This easy ground beef veggie skillet is one of my favorite one-pan dinners for spring and summer. Made with fresh vegetables, lean ground beef, and simple pantry ingredients, it’s a quick weeknight meal that comes together in under 30 minutes. It’s fresh, flexible, meal-prep friendly, and the kind of ground beef skillet recipe I make on repeat during busy weeks.

Do you have ground beef and a medley of vegetables in your fridge that you need to use up? Then turn to this ground beef skillet recipe! It’s the perfect clean-out-your-fridge meal that has big, comforting flavors and minimal ingredients

ground beef veggie skillet

The beauty and simplicity of ground beef meals

Ground beef skillet meals are one of those dinners I make almost every other week because they’re simple, flexible, and everyone in my family loves them. As a gardener, this is especially the kind of meal I gravitate toward in spring and summer when zucchini starts taking over the garden and fresh vegetables are everywhere at farm stands and farmer’s markets.

What I love most about this version is how fresh and adaptable it feels. I’ll often swap in whatever vegetables I have on hand, and when I want something heartier during colder months, I make my Ground Beef Butternut Squash Skillet instead. For meal prep weeks, I usually turn to my Ground Beef Fried Rice Bowls paired with rice and extra veggies.

Why You’ll Love This Ground Beef Skillet

Just like my Ground Turkey Butternut Squash Skillet, this veggie ground beef skillet is completely customizable and ready to eat in less than 30 minutes. All you need is ground beef, fresh or frozen vegetables, and soy sauce. You’ll love the meaty, umami-forward bites on their own or over sticky rice or pasta.

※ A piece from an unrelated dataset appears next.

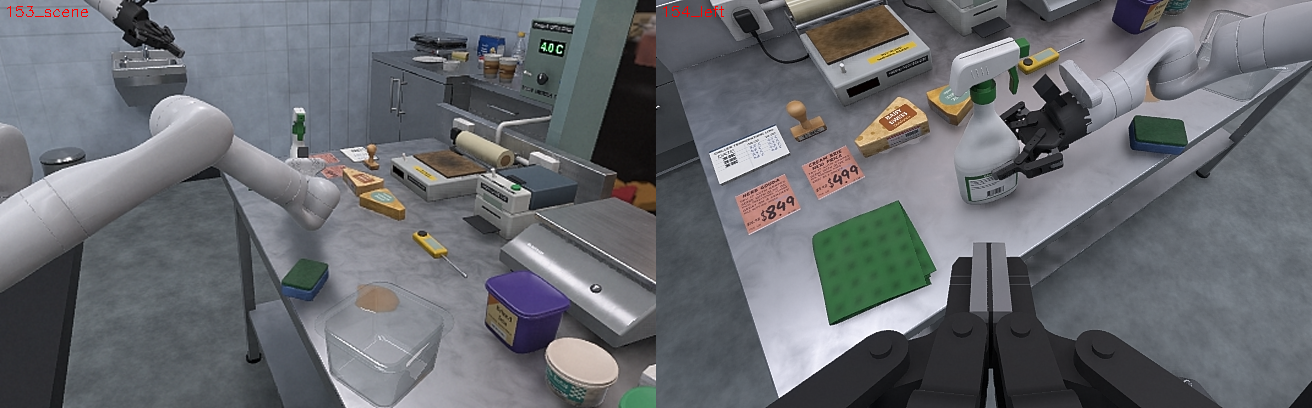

You can always rely on this recipe when you need a quick weeknight dinner, a healthy and hearty option for meal prep, or when you’re craving comforting food. It’s also dairy free, low carb, keto-friendly and gluten free. The whole family will love it!

overhead view of raw ground beef and veggies

Ingredient notes

  • Ground beef – I recommend grass-fed lean ground beef as it tastes better and is higher in vitamins A, E, and other antioxidants than grain-fed beef. However you can easily substitute the beef for ground sausage, ground chicken, ground turkey, ground pork or a combination of these options.
  • Onion and garlic – Fresh red onion and garlic play a considerable role in flavoring the beef and veggies. If you’re a garlic lover, feel free to use more. 
  • Vegetables – Most vegetables pair well with beef but I recommend using what’s in season and readily available to you. Fresh zucchini, broccoli florets, and red bell peppers were my veggies of choice. Feel free to mix these up by using the variations I’ve included below or by using up the vegetables that are already in your fridge or freezer.
  • Soy sauce – This savory, salty condiment enhances the deep flavors and gives the dish a burst of umami. If you’re gluten free, swap it for tamari or coconut aminos. 
  • Parsley – It adds a vibrant pop of flavor at the end and ties the whole dish together but you can use cilantro, dill, rosemary or thyme.

RECIPE TIP

👉🏻 Practice makes it perfect! By chopping all of the vegetables before you start cooking, you’ll flow through the rest of the instructions flawlessly. 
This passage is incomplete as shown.